Fogerty v. Quiktrip Corporation

CourtDistrict Court, E.D. Missouri
DecidedAugust 4, 2022
Docket4:21-cv-00060
StatusUnknown

This text of Fogerty v. Quiktrip Corporation (Fogerty v. Quiktrip Corporation) is published on Counsel Stack Legal Research, covering District Court, E.D. Missouri primary law. Counsel Stack provides free access to over 12 million legal documents including statutes, case law, regulations, and constitutions.

Bluebook
Fogerty v. Quiktrip Corporation, (E.D. Mo. 2022).

Opinion

UNITED STATES DISTRICT COURT EASTERN DISTRICT OF MISSOURI EASTERN DIVISION

PATRICK A. FOGERTY, ) ) Plaintiff, ) ) v. ) Case No. 4:21CV60 HEA ) QUIKTRIP CORPORATION, ) ) Defendant. )

OPINION, MEMORANDUM AND ORDER This matter is before the Court on Defendant’s Motion for Summary Judgment [Doc. No. 32]. Plaintiff filed his response in opposition to the Motion. For the reasons set forth below, the Motion will be denied. Facts and Background Plaintiff Patrick A. Fogerty filed this personal injury action against Defendant Quiktrip Corporation alleging one count of premises liability (Count I) and one count of negligence (Count II). Plaintiff contends he slipped and fell inside Defendant’s Quiktrip store due to an accumulation of liquid on the floor, and as a result of this fall, he suffered injuries. Defendant filed the instant motion, claiming it is entitled to summary judgment on both counts of Plaintiff’s Amended Complaint because Plaintiff cannot establish the elements of his claims. Defendant filed its Statement of Material Facts, to which Plaintiff responded and noted oppositions. Each party filed photographs and portions of deposition testimony with their respective memoranda. The following facts are undisputed: On September 2, 2020, at approximately 12:51 p.m., Plaintiff slipped and

fell inside Defendant's Quiktrip store (the “Quiktrip”), located at 4450 Meramec Bottom Road in St. Louis, Missouri. Plaintiff went to Defendant’s store to use the ATM. When Plaintiff arrived at the Quiktrip, he got out of the car and saw the

ground outside was wet. Plaintiff used caution as he walked toward the entrance of the Quiktrip. When Plaintiff entered the QuikTrip, he noticed that the floor mat, which was placed immediately past the entrance, was wet. Plaintiff walked over to the entry mat on the floor.

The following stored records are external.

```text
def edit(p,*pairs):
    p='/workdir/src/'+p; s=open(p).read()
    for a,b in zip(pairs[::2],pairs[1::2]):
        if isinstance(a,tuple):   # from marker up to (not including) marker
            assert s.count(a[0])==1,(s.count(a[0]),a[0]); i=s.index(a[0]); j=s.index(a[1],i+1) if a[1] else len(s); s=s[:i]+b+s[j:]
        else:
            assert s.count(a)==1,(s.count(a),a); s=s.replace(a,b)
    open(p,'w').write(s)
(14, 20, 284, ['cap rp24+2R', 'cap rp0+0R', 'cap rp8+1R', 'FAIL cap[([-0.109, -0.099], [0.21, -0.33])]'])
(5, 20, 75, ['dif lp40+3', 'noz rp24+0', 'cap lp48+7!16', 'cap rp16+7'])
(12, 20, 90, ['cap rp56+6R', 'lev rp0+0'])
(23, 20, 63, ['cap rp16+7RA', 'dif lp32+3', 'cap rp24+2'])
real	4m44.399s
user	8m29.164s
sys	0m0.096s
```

Once he stepped off the entry mat and onto the tile floor,

he slipped and fell. Summary Judgment Standard “Summary judgment is proper where the evidence, when viewed in a light

most favorable to the non-moving party, indicates that no genuine [dispute] of material fact exists and that the moving party is entitled to judgment as a matter of law.” Davison v. City of Minneapolis, Minn., 490 F.3d 648, 654 (8th Cir. 2007); Fed. R. Civ. P. 56(a). Summary judgment is not appropriate if there are

factual disputes that may affect the outcome of the case under the applicable substantive law. Anderson v. Liberty Lobby, Inc., 477 U.S. 242, 248 (1986). A dispute of material fact is genuine if the evidence would allow a reasonable jury to return a verdict for the non-moving party. Id. “The basic inquiry is whether it is so one-sided that one party must prevail as a matter of law.” Diesel Machinery, Inc. v. B.R. Lee Industries, Inc., 418 F.3d 820, 832 (8th Cir. 2005) (internal quotation marks and citation omitted). The moving party has the initial burden of

demonstrating the absence of a genuine issue of material fact. Torgerson v. City of Rochester, 643 F.3d 1031, 1042 (8th Cir. 2011) (citation omitted). Once the moving party has met its burden, “[t]he nonmovant must do more than simply

show that there is some metaphysical doubt as to the material facts and must come forward with specific facts showing that there is a genuine issue for trial.” Id. (internal quotation marks and citation omitted). To survive a motion for summary judgment, the “nonmoving party must

‘substantiate his allegations with sufficient probative evidence [that] would permit a finding in [his] favor based on more than mere speculation, conjecture, or fantasy.’” Putman v. Unity Health System, 348 F.3d 732, 733-34 (8th Cir. 2003)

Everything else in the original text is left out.